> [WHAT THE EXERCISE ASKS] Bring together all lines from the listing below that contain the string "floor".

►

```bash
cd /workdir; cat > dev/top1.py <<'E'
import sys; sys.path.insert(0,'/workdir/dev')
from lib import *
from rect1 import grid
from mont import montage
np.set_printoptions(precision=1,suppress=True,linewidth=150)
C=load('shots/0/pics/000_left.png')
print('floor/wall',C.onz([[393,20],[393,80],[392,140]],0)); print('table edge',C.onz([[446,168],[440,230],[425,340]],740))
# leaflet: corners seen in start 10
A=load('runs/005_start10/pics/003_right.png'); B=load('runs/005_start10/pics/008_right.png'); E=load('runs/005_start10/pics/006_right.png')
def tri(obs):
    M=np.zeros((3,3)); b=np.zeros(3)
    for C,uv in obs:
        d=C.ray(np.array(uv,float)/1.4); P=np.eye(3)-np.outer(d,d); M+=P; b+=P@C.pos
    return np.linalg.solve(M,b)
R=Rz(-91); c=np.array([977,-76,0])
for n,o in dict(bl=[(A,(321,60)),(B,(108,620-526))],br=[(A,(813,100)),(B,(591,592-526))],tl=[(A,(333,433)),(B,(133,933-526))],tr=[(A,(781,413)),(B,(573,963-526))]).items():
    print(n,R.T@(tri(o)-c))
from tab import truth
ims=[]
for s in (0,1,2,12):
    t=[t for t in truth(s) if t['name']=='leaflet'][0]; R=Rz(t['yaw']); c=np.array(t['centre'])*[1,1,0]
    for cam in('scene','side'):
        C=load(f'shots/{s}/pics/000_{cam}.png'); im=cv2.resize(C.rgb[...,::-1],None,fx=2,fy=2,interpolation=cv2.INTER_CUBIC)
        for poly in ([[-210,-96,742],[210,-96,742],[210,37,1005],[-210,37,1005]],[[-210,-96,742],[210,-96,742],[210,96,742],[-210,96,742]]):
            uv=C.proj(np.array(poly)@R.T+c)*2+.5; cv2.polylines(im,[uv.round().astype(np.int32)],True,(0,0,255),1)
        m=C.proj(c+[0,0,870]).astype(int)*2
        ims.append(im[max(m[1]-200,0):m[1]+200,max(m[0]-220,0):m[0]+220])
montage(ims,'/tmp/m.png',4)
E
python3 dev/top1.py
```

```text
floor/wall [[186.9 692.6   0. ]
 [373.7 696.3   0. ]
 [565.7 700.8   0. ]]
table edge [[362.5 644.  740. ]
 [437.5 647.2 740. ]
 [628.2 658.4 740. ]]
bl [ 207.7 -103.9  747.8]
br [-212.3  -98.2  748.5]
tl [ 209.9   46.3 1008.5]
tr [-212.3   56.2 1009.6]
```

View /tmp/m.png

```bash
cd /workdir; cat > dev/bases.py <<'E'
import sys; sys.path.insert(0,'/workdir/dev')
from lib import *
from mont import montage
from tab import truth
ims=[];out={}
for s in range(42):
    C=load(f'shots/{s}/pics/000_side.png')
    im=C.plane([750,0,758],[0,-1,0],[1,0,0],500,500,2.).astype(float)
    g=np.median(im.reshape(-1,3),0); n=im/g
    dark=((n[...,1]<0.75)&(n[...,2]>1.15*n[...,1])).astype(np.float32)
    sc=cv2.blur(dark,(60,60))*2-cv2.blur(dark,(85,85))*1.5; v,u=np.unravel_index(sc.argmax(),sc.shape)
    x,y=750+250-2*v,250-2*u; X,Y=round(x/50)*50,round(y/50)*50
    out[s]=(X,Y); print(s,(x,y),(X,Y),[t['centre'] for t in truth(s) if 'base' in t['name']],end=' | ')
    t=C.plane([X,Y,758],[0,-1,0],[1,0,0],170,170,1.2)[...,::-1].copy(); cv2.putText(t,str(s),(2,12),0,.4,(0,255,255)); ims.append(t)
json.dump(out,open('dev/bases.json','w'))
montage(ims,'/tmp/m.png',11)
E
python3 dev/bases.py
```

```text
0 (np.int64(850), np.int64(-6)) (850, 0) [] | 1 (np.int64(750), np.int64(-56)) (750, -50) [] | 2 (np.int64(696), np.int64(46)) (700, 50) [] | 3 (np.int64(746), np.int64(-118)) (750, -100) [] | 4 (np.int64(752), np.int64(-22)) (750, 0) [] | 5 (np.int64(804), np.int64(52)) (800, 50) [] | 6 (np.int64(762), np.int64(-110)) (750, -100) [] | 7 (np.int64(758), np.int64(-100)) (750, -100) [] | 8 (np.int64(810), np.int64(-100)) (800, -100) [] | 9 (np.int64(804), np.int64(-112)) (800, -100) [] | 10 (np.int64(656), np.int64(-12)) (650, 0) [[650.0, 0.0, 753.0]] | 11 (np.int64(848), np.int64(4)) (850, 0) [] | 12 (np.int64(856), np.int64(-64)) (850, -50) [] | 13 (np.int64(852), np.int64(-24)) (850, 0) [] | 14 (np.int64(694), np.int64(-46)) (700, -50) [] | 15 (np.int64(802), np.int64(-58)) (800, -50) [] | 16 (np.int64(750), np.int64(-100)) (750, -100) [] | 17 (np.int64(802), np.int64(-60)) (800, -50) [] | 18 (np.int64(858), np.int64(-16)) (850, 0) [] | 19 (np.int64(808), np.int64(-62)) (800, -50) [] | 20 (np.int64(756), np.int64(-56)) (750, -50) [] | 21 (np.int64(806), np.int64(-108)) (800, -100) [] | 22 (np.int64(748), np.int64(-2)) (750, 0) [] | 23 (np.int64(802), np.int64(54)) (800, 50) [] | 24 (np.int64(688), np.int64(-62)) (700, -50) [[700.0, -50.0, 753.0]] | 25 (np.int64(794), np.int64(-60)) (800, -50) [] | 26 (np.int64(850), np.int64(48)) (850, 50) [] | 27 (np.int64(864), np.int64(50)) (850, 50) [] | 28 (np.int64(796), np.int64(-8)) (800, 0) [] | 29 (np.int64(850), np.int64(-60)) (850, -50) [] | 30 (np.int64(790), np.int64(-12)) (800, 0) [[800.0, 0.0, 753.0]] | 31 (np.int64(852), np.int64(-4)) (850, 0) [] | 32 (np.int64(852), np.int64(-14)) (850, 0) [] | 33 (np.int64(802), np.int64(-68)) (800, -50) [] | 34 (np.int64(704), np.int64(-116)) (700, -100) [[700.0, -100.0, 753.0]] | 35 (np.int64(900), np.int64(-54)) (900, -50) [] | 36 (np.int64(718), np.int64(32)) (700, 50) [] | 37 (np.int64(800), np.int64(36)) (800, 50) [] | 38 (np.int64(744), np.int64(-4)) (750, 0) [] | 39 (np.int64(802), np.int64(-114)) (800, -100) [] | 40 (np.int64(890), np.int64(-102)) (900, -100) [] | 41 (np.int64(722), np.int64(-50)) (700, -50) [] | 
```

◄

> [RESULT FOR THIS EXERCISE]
print('floor/wall',C.onz([[393,20],[393,80],[392,140]],0)); print('table edge',C.onz([[446,168],[440,230],[425,340]],740))
floor/wall [[186.9 692.6   0. ]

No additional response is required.